Question posed by the Moderator to all three presenters:
We have covered a lot of ground today, ranging from metallurgical advancements in laboratory studies to the design and performance of tomorrow’s electronic packaging. I would like to ask each of you to comment on the critical gap areas and needs for lead-free solder technologies for which the materials community should pay special attention.
The responses were:
Handwerker: From the point of view of tin-whisker growth, I think there’s a lot of fundamental science that really needs to be done. A very careful fundamental science that would help link the observations of whether whiskers grow or not to the risks associated with using those particular processes or techniques in actual systems. There’s a huge gap there. The other gap is that with respect to the behavior of materials in the field—and this is going back to what Dave Hillman and Dongkai Shangguan said—is that we have a lot of test results, but we really don’t know how good is “good enough” for lead-free in all the different use conditions that are out there. And that’s particularly important when we start to trade off things like accelerated thermocycling performance with drop and shock. And so until we really have a better idea of what actual performance we need from lead-free in use applications, there’s more risk there than needs to be.

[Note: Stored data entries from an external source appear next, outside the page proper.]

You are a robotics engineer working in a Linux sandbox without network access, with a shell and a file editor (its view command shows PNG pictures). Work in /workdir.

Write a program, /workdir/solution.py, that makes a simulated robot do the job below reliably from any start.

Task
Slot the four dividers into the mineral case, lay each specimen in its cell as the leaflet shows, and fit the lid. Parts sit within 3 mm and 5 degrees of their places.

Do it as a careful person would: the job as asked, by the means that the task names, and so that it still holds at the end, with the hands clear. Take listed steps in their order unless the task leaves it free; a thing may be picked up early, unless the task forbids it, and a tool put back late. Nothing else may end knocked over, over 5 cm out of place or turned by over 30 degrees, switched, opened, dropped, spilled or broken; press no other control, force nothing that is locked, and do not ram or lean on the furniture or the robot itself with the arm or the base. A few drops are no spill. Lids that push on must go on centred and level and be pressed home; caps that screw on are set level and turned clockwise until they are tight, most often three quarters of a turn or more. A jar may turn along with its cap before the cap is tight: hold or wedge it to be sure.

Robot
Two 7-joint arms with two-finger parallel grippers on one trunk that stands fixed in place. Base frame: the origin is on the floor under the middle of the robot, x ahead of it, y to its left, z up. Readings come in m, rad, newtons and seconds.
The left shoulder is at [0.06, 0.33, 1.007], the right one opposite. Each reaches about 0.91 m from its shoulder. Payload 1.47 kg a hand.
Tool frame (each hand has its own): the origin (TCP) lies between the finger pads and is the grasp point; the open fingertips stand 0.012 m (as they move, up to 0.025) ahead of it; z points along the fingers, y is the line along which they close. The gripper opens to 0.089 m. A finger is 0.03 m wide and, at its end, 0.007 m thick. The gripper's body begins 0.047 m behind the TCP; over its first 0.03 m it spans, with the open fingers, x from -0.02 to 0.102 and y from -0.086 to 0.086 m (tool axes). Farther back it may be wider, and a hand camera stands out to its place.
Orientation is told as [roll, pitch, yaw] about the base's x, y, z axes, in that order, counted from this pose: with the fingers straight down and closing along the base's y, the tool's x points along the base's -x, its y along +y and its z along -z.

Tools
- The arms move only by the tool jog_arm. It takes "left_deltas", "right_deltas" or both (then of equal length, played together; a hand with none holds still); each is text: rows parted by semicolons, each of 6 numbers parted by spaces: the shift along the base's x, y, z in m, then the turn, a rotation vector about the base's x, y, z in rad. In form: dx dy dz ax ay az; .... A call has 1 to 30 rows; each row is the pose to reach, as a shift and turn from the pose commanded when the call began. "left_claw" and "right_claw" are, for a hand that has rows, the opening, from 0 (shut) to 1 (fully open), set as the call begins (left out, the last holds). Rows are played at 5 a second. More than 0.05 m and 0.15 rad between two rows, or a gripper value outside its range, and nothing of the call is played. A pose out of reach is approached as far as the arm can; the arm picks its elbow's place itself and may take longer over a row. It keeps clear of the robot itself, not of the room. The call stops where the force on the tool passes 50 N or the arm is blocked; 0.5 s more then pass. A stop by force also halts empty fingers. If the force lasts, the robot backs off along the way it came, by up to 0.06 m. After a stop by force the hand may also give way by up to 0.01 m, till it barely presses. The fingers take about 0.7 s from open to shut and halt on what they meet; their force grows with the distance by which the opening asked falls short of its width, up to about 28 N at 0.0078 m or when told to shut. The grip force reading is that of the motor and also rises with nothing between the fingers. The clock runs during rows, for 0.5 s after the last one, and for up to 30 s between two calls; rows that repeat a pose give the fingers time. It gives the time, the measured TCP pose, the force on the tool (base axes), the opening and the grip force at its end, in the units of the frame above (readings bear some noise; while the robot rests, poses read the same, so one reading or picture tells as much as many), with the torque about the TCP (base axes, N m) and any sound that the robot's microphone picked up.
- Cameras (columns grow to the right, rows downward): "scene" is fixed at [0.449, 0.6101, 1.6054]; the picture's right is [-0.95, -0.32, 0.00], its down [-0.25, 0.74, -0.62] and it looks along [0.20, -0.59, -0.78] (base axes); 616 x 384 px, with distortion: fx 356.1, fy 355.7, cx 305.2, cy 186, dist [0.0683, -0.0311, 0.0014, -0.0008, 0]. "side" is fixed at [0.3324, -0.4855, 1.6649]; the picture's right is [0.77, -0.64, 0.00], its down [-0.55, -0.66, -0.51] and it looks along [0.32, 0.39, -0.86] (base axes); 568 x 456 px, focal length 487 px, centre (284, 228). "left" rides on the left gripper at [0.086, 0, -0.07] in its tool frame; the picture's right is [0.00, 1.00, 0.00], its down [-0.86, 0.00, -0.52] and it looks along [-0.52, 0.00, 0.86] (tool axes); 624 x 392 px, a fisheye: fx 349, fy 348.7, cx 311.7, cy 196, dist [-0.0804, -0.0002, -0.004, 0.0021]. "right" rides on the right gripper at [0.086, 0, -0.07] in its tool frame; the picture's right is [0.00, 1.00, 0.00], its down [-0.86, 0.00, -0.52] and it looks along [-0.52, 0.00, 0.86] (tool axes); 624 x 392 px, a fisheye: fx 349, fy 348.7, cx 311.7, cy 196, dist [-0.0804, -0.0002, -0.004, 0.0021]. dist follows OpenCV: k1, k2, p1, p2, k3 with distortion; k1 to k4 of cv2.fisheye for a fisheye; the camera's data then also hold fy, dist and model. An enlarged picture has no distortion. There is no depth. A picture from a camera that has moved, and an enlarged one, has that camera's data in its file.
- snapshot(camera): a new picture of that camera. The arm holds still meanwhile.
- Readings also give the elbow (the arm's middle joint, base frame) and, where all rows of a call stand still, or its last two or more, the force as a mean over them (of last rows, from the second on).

It could be that all the lead-free solders we’ve looked at so far are perfectly fine in a wide range of applications, but we just don’t know it yet because of the acceleration factor issue that Dongkai has talked about.
Hillman: I think I’d echo Carol’s words. If you look at just solder alloy selection itself, we’ve got a baseline, we’re seeing the small additions and refinements. Yet as a process engineer, I’m trying to tie down and wrap a process so it’s repeatable, consistent. And if you look at the things that Carol and Dongkai talked about today, we need some stability even though it’s inherent in our nature to keep trying to optimize and find the best thing out there. And so I think from my viewpoint I’d like to see us hold the line for a little while and understand what we’ve got.
Shangguan: I agree with everything that David and Carol just mentioned. One of the areas that I would like to highlight is the study of solder, not just solder product reliability and the complex loading conditions. Because in actual applications, the loading condition is not just thermocycle or bending or tensile or corrosion, it’s all of these conditions simultaneously imposed.
These conditions and the failure mechanism often interact with each other; they may accelerate each other. Therefore, our understanding of the solder behavior, reliability behavior, fatigue behavior, creep behavior, and electrochemical behavior under these complex loading conditions that are simultaneously imposed would be very, very critical to the reliability of the product in actual applications. That is an area I would like to see more research on from the industry as well as the academic.